Près de 2 000 généralistes libéraux ont répondu à l’étude BOUM du Dr Julia Eismann sur le burn-out. Les résultats de ce travail d’une envergure inédite, que Le Généraliste dévoile aujourd’hui, montre des chiffres inquiétants sur l’état de santé des médecins de famille dont 4,8 % sont en burn-out sévère. Il met aussi clairement en évidence comment ils peuvent se protéger de la surchauffe professionnelle.
Les professions de santé sont particulièrement exposées à l’épuisement professionnel, et l’étude BOUM (burn-out chez les médecins), travail de thèse du Dr Julia Eismann menée auprès de 2 000 généralistes libéraux (lire p. 11), le démontre une nouvelle fois. 44,7 % des médecins de famille interrogés présentent un type de burn-out, dont 4,8 % une forme sévère.
Mais au-delà de ces chiffres inquiétants, l’étude met en avant les facteurs qui protègent les généralistes. Le burn-out n’est donc pas une fatalité.
S’il fallait dresser le portrait-robot du médecin « bouclier » contre le burn-out, sa première caractéristique serait le sexe. En effet, les femmes apparaissent moins touchées – 3,4 % souffrent de burn-out sévère contre 6,2 % des hommes. Elles sont 59 % à s’en trouver préservées, sept points de plus que leur homologues masculins (51,9 %). L’explication ? Même si elles sont plus soumises au stress, les généralistes femmes parviennent mieux à équilibrer vies de famille et professionnelle.
Pour vivre mieux, travailler à deux (ou plus)
Plus globalement, les généralistes apparaîssent protégés par tout ce qui rompt leur isolement. Parmi les sondés, ceux qui exercent en cabinet de groupe sont moins touchés que les autres, avec une absence de burn-out chez 58,4 % d’entre eux. Ils sont 3,6 % à souffrir d’une forme sévère contre 6,7 % pour ceux travaillant seuls.
La présence d’un secrétariat – sur place ou à distance – représente également un facteur légèrement protecteur. Au-delà de la question de l’isolement, on peut y voir un atout en termes d’organisation du travail et le rôle de « filtre » que peut parfois opérer le ou la secrétaire.
Tout comme la présence de collègues ou d’employés, l’accueil de stagiaires est un bienfait pour le praticien. Atout supplémentaire pour le recrutement des futurs maîtres de stage des universités (MSU), l’étude BOUM met en évidence qu’ils sont assez significativement moins touchés par le burn-out. 63,1 % d’entre eux sont épargnés et seulement 2,8 % sont frappés de façon sévère.
Déjà en 2014, une thèse d’Alice Regnault et Adrien Renzo montrait une moindre prévalence du burn-out chez les MSU de la faculté d’Angers, comparée à celle de la population générale des généralistes. Leur étude pointait l’influence bénéfique d’un stagiaire sur deux principaux versants : l’épuisement émotionnel et surtout l’accomplissement personnel – par ailleurs outils de mesure du degré du burn-out.
De l’importance de la visite à domicile
Fait étonnant, les visites à domicile, taxées de chronophages par tant de médecins, font aussi partie de la panoplie anti-déprime. Les chiffres de l’étude parlent d’eux-mêmes. 4,1 % des généralistes qui en réalisent souffraient de burn-out sévère contre 11,3 % de ceux qui n’en font pas. « Ces déplacements induisent un changement de rythme. On casse la routine du cabinet et des consultations à la chaîne», explique le Dr Eismann.

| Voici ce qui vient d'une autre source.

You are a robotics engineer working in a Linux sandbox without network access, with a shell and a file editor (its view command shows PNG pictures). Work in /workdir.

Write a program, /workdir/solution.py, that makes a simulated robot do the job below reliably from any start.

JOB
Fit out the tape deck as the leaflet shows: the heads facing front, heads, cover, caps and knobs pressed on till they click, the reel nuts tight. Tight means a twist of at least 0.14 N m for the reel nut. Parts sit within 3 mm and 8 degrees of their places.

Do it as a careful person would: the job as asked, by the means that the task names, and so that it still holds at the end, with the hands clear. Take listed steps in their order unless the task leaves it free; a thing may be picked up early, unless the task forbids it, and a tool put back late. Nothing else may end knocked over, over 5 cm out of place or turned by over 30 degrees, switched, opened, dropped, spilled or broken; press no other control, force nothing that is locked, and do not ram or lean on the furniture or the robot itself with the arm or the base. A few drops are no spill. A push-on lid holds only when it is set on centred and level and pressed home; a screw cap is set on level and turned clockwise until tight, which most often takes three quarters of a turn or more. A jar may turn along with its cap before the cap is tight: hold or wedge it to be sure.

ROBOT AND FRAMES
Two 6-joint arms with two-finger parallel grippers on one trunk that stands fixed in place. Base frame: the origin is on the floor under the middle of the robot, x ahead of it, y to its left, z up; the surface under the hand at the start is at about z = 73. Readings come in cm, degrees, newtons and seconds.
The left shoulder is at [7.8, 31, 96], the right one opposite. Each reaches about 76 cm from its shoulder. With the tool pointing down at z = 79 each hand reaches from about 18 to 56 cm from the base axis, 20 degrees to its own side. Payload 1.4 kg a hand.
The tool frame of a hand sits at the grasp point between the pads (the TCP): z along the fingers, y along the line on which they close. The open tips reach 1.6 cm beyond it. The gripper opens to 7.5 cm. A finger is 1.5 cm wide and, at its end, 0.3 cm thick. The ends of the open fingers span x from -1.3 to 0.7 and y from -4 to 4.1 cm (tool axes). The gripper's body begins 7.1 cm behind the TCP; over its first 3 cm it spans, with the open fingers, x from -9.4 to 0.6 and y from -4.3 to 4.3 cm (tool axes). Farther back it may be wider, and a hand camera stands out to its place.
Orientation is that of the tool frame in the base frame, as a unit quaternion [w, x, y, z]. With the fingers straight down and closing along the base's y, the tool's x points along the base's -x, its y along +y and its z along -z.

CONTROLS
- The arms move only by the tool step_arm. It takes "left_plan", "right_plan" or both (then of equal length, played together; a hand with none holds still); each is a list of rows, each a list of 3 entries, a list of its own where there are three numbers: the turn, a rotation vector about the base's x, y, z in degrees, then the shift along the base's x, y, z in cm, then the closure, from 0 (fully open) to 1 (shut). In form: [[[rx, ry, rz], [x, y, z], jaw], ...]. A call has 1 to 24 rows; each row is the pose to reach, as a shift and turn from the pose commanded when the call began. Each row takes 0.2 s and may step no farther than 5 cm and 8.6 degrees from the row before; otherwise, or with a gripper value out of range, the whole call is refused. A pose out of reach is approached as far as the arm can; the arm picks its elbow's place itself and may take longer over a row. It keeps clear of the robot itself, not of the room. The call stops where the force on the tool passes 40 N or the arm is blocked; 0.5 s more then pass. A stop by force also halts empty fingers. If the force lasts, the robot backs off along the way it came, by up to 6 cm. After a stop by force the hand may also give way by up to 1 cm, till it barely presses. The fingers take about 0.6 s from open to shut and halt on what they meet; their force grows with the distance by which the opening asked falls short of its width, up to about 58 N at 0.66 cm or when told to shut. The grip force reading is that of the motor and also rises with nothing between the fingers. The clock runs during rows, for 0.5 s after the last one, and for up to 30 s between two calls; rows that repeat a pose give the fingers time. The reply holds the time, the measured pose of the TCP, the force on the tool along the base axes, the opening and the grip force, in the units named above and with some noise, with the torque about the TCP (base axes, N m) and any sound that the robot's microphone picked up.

Le généraliste va aussi « approfondir les rapports humains avec ses patients en étant confronté à leur quotidien ».
À côté des facteurs qui plaident pour une sortie de l’isolement des généralistes, l’exercice en milieu rural semble étonnamment plus protecteur contre le burn-out que l’exercice en milieu urbain ou semi-rural (respectivement 2,1 %, 4,2 % et 7,1 % de burn-out sévère). Mais le Dr Eismann précise que ce résultat surprenant s’explique probablement en partie par l’ « imprécision de la définition des différents milieux d’exercice ». En effet, les catégories officielles définies par l’Insee ne prennent pas en compte l’offre hospitalière et de spécialistes à laquelle peut avoir accès l’omnipraticien, explique le Dr Eismann.
Les choix d’exercice des généralistes ont donc une influence majeure sur leur état de santé au travail. Mais parallèlement à cela, l’étude démontre aussi l’impact de la gestion de l’équilibre vie professionnelle/vie personnelle. En effet, la pratique d’une activité sportive et/ou de loisirs est un facteur protecteur. Les généralistes qui prennent des congés pour lutter contre le stress sont aussi moins nombreux à être touchés par une forme sévère de burn-out.